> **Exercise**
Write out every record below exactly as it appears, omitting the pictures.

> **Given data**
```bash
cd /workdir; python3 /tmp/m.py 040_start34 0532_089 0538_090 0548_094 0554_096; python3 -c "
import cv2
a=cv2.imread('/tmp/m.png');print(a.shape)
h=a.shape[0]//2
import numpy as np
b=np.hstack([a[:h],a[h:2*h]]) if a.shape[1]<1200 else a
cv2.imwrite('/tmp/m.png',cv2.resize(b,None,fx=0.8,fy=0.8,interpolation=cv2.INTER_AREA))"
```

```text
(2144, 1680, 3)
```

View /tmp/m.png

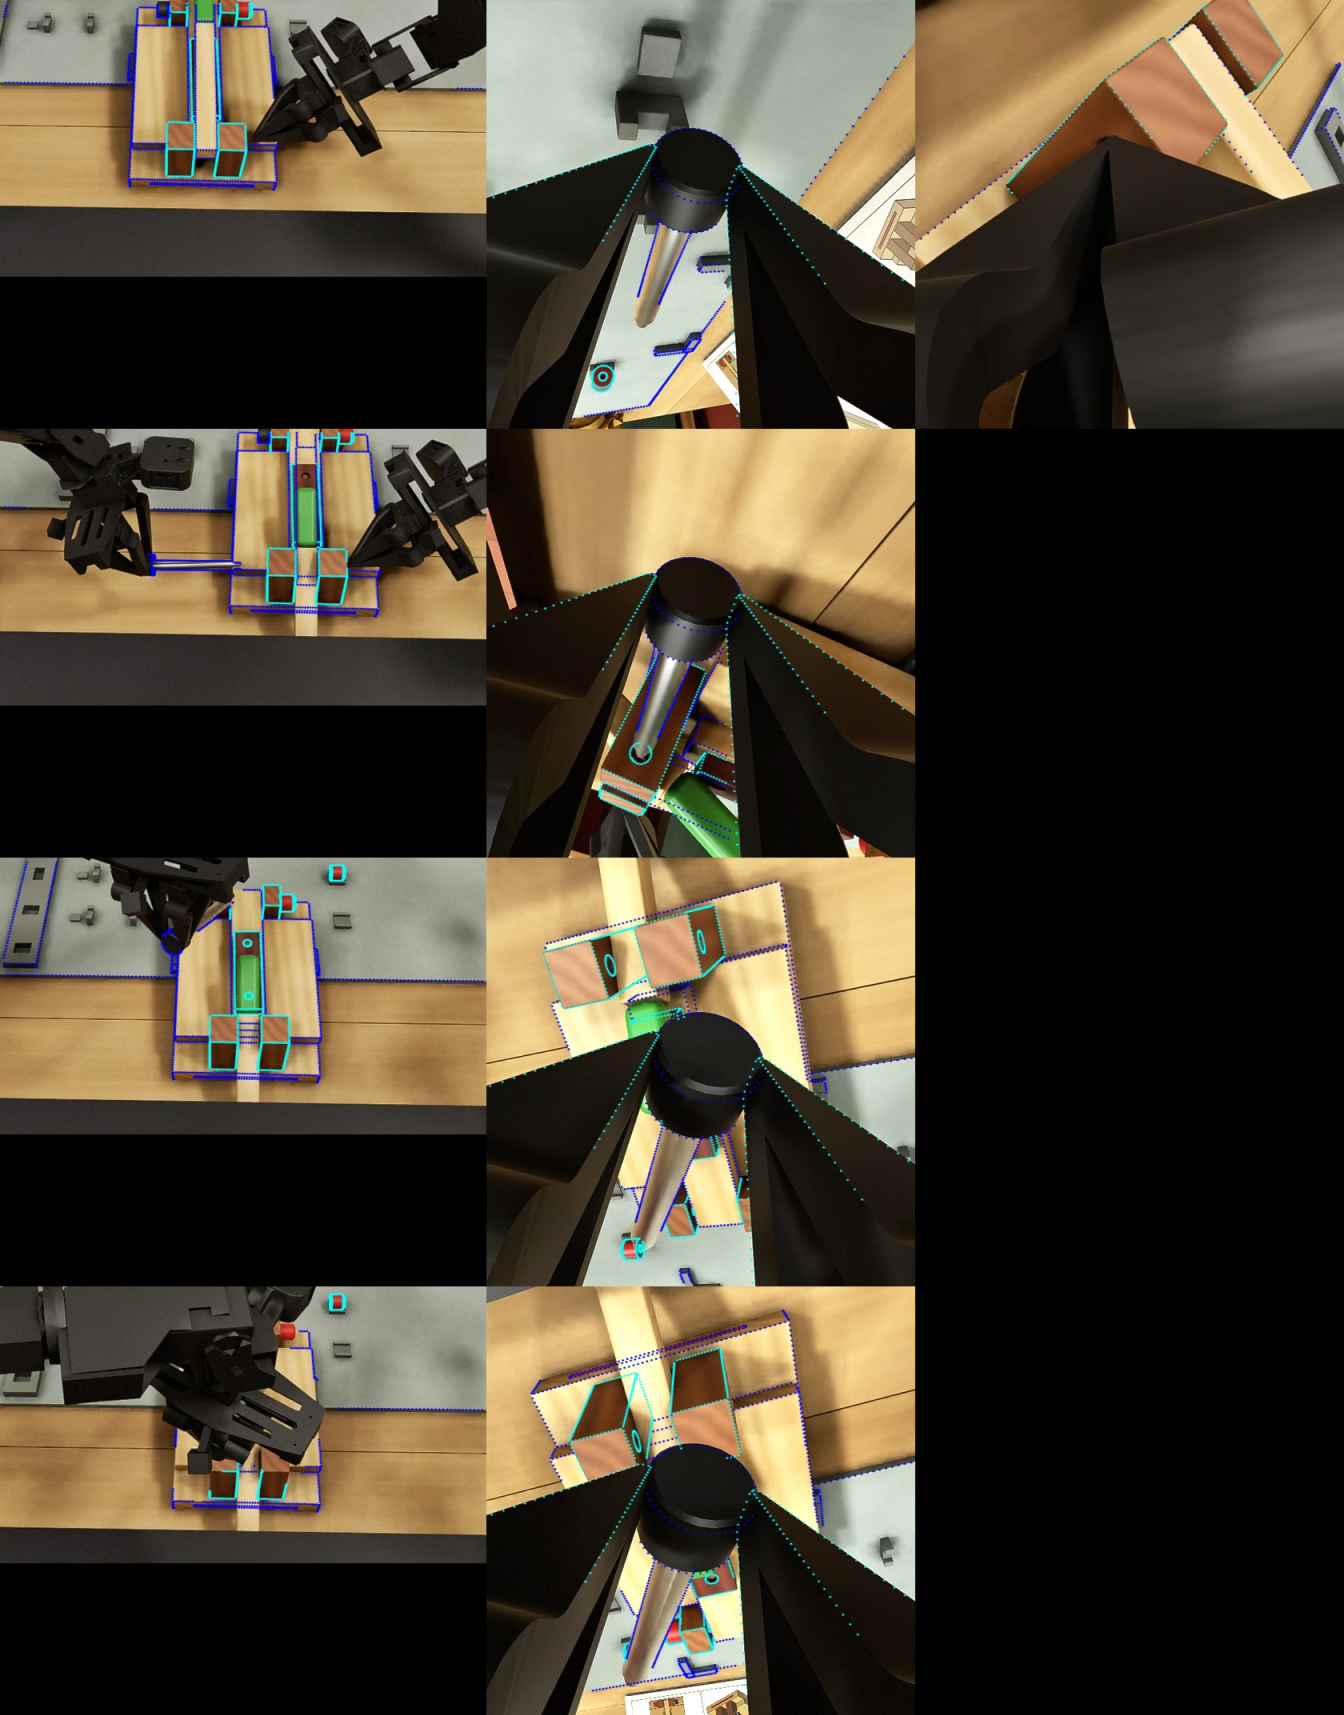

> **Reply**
```bash
cd /workdir; python3 /tmp/m.py 040_start34 0532_089 0538_090 0548_094 0554_096; python3 -c "
import cv2
a=cv2.imread('/tmp/m.png');print(a.shape)
h=a.shape[0]//2
import numpy as np
b=np.hstack([a[:h],a[h:2*h]]) if a.shape[1]<1200 else a
cv2.imwrite('/tmp/m.png',cv2.resize(b,None,fx=0.8,fy=0.8,interpolation=cv2.INTER_AREA))"
```

```text
(2144, 1680, 3)
```

View /tmp/m.png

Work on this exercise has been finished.